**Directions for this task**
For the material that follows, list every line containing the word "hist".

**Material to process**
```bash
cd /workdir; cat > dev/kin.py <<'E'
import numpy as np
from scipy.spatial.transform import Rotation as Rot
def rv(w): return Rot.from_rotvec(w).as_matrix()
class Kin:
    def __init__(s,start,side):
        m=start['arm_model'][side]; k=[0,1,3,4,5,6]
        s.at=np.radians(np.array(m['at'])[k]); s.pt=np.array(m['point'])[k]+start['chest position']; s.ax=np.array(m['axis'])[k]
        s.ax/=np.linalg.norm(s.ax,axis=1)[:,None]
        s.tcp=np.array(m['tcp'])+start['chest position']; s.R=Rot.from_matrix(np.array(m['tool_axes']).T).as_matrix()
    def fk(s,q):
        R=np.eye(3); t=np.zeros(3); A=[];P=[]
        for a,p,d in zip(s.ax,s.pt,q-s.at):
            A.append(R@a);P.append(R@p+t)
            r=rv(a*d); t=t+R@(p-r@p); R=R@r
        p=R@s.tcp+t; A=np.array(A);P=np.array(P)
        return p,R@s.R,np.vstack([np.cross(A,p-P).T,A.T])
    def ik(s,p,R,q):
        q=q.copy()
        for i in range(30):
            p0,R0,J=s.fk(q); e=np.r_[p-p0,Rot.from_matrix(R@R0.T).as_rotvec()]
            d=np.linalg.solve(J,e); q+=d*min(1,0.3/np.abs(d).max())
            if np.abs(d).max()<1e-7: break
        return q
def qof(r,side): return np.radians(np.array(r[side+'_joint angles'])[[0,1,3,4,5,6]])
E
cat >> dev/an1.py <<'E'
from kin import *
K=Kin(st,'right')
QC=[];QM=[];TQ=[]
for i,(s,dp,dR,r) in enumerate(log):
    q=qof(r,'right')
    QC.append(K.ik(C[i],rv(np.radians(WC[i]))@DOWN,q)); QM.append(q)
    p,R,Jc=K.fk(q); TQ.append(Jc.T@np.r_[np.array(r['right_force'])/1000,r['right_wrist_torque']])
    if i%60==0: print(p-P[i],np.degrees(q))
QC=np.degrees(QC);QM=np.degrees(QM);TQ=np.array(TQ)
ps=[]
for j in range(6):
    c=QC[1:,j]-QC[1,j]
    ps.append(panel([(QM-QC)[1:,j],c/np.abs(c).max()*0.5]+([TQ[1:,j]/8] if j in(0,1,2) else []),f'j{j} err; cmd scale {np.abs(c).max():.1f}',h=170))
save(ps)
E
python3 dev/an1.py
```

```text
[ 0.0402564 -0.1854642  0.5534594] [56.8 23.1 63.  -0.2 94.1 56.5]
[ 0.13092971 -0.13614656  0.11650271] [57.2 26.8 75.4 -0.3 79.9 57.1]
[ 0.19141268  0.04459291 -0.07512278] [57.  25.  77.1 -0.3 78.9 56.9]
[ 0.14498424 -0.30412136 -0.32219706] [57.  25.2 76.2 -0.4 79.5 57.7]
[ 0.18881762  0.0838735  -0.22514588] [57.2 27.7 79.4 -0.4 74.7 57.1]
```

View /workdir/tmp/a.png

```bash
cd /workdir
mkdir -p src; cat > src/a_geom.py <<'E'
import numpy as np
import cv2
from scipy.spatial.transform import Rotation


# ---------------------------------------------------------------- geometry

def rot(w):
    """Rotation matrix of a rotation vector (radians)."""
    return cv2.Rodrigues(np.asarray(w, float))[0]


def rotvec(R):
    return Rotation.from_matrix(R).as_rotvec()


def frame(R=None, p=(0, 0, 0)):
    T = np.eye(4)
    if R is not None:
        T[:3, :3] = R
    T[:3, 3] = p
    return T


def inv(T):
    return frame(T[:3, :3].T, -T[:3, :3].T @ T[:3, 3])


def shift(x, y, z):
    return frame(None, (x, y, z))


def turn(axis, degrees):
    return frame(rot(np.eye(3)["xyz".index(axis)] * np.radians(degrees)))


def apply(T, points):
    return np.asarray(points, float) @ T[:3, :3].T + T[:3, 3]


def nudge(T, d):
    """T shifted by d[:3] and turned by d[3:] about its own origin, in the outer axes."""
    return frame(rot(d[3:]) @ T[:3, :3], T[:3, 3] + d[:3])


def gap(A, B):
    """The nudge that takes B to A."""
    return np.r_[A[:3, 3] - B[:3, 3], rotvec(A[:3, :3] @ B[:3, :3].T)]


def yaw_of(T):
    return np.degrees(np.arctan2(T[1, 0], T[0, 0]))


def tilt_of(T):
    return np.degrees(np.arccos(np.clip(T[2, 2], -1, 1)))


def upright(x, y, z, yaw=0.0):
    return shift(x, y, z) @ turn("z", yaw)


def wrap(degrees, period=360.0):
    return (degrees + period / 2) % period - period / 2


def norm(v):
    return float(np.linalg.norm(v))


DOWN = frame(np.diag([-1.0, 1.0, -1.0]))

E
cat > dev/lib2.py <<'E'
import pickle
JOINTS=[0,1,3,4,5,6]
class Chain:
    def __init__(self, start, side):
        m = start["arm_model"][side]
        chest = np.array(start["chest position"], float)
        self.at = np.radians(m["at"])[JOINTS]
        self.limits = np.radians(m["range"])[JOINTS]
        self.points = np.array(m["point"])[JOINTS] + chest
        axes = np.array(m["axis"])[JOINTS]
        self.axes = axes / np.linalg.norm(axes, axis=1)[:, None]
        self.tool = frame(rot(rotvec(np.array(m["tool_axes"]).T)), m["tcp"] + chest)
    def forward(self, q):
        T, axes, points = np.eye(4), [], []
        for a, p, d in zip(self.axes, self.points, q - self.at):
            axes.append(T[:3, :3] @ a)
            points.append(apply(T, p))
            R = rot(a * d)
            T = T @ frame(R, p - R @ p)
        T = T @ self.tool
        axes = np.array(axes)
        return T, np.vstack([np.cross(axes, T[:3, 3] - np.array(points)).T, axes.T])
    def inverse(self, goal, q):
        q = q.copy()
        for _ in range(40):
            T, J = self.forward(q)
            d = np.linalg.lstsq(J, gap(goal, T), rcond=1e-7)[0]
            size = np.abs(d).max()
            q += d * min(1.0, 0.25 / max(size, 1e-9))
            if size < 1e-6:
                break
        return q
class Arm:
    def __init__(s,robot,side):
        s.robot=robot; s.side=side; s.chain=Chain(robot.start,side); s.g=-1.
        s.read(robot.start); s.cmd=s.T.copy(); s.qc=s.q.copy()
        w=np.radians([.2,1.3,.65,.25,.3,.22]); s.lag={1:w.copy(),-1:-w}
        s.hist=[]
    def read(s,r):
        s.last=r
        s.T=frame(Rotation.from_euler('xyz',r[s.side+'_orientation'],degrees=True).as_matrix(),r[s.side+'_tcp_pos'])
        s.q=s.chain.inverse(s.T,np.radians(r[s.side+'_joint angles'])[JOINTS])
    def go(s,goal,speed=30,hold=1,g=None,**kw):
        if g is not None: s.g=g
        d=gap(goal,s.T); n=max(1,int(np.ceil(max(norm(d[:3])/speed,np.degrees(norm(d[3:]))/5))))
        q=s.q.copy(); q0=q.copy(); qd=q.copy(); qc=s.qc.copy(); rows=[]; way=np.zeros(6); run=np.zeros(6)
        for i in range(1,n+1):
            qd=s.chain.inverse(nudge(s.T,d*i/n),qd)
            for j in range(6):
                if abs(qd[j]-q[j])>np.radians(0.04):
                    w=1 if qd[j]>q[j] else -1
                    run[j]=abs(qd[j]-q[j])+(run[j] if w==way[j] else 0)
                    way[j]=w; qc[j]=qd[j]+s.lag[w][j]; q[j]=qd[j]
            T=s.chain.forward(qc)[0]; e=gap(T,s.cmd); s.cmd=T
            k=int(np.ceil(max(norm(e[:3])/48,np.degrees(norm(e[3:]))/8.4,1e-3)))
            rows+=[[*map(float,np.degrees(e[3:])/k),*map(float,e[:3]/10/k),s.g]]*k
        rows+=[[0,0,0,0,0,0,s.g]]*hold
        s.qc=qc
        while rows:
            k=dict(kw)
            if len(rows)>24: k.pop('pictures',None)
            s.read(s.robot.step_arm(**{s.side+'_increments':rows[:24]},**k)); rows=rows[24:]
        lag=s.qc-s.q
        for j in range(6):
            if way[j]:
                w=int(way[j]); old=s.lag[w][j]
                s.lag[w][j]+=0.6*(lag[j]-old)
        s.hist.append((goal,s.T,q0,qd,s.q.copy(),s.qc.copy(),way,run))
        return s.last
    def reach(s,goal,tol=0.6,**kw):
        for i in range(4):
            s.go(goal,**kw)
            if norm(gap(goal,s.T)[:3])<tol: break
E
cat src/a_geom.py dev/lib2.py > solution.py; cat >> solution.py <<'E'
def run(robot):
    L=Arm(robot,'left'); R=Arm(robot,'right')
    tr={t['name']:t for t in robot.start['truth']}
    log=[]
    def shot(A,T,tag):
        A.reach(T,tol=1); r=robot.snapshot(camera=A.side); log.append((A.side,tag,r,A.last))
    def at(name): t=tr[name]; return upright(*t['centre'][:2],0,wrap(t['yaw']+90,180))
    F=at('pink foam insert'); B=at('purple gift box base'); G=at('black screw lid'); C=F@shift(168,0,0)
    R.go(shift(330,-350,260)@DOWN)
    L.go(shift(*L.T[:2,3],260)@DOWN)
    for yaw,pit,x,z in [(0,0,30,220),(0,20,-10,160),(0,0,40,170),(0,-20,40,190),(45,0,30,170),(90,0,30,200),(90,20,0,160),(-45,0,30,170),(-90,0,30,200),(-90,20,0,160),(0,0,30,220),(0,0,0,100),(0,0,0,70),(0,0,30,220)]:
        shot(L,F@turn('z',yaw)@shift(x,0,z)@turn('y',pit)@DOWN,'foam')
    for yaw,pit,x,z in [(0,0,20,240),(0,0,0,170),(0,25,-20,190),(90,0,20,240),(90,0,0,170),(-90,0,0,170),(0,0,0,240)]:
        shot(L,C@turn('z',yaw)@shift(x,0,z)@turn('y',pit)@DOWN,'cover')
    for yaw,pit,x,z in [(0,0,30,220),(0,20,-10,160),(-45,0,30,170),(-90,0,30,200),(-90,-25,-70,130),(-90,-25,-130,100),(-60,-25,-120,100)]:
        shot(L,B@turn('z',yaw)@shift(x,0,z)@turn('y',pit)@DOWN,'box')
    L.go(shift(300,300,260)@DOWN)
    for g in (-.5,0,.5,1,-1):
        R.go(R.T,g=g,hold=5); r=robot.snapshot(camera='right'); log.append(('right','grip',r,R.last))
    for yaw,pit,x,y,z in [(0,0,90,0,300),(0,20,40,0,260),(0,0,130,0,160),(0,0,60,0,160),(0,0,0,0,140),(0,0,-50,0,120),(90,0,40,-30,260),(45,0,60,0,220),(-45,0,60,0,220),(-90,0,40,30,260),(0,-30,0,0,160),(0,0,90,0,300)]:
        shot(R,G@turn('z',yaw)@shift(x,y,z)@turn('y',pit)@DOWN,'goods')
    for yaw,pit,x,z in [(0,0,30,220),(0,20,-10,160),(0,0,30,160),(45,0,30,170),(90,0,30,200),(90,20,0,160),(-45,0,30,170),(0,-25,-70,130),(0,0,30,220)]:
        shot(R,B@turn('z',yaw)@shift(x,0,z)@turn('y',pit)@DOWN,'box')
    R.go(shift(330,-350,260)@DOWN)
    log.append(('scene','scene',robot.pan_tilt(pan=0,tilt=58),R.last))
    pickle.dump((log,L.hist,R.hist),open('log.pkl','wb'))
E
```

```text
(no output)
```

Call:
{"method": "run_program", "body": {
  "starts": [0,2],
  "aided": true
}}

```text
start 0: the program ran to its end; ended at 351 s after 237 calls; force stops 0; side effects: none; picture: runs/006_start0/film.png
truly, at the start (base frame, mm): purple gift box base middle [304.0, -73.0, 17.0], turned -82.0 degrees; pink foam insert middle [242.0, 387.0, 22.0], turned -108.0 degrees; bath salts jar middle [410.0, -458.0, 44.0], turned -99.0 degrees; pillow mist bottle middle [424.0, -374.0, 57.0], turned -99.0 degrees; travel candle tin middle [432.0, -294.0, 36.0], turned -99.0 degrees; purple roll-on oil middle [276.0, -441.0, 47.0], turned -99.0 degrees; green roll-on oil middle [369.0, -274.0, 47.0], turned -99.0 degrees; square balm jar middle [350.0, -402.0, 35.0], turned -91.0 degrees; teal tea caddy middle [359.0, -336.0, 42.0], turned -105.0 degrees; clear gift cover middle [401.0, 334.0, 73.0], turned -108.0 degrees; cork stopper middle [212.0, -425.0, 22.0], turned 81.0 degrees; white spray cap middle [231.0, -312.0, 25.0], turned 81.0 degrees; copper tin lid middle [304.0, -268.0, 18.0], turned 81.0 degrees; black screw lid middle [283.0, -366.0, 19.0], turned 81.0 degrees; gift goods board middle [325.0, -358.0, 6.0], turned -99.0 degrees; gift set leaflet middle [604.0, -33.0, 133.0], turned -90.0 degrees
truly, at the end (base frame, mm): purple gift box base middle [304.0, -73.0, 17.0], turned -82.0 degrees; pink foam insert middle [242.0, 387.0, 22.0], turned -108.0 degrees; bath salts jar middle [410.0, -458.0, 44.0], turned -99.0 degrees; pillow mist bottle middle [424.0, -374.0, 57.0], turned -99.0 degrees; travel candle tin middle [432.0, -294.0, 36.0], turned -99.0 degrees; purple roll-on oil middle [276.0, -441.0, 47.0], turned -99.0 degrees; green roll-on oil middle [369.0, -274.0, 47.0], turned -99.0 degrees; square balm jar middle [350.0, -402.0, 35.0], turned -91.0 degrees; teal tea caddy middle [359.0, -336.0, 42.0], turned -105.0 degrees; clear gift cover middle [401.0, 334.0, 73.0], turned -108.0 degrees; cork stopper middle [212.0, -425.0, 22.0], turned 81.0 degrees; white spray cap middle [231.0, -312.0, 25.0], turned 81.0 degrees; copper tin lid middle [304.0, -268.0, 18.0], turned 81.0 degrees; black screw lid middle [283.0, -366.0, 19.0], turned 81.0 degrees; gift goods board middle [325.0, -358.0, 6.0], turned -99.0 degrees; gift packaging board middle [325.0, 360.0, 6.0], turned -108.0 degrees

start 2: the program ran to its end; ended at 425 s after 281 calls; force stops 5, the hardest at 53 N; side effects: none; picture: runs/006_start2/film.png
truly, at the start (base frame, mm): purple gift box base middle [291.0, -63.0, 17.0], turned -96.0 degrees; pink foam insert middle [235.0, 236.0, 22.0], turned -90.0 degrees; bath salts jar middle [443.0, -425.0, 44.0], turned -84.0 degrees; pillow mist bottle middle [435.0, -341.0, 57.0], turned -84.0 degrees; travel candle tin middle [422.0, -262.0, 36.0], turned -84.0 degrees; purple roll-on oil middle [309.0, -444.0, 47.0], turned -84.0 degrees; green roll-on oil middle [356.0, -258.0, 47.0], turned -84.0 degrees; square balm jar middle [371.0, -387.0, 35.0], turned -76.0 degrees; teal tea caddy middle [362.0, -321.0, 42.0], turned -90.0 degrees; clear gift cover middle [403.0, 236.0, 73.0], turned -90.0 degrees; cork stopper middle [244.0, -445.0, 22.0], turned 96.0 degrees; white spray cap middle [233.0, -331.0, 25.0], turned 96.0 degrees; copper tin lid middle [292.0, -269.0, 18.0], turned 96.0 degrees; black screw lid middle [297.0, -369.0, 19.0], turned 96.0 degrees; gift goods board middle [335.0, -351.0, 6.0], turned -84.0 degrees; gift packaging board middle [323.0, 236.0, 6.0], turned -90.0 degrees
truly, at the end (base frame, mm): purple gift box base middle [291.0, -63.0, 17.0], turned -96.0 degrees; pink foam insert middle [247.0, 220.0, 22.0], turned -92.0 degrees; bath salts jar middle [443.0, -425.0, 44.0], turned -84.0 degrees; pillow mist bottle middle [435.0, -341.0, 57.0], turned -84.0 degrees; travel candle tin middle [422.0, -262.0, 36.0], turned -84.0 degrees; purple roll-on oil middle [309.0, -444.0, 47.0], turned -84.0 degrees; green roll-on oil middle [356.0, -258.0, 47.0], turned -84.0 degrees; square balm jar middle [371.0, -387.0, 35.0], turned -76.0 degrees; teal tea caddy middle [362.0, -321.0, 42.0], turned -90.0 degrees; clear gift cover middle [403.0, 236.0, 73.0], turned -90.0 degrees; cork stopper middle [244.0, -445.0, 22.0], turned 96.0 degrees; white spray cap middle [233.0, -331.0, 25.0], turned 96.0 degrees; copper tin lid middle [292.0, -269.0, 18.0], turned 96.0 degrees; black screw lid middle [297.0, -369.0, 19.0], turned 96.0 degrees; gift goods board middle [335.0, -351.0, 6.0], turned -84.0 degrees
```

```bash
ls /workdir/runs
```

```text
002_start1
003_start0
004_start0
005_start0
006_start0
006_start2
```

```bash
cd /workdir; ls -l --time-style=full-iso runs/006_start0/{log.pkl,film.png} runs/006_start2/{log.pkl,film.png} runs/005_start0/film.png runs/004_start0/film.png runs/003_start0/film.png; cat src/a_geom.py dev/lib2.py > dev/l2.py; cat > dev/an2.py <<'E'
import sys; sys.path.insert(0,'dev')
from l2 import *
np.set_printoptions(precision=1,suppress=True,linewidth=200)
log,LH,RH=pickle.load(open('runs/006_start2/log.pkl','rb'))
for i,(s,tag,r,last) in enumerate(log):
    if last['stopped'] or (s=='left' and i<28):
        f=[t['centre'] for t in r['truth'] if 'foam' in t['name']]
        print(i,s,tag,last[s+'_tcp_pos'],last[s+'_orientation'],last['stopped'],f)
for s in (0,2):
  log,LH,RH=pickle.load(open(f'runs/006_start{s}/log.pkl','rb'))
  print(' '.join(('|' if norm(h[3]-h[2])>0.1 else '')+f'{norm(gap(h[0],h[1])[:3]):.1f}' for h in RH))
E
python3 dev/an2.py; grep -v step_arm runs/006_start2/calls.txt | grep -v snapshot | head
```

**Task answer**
        s.hist=[]
        s.hist.append((goal,s.T,q0,qd,s.q.copy(),s.qc.copy(),way,run))
    pickle.dump((log,L.hist,R.hist),open('log.pkl','wb'))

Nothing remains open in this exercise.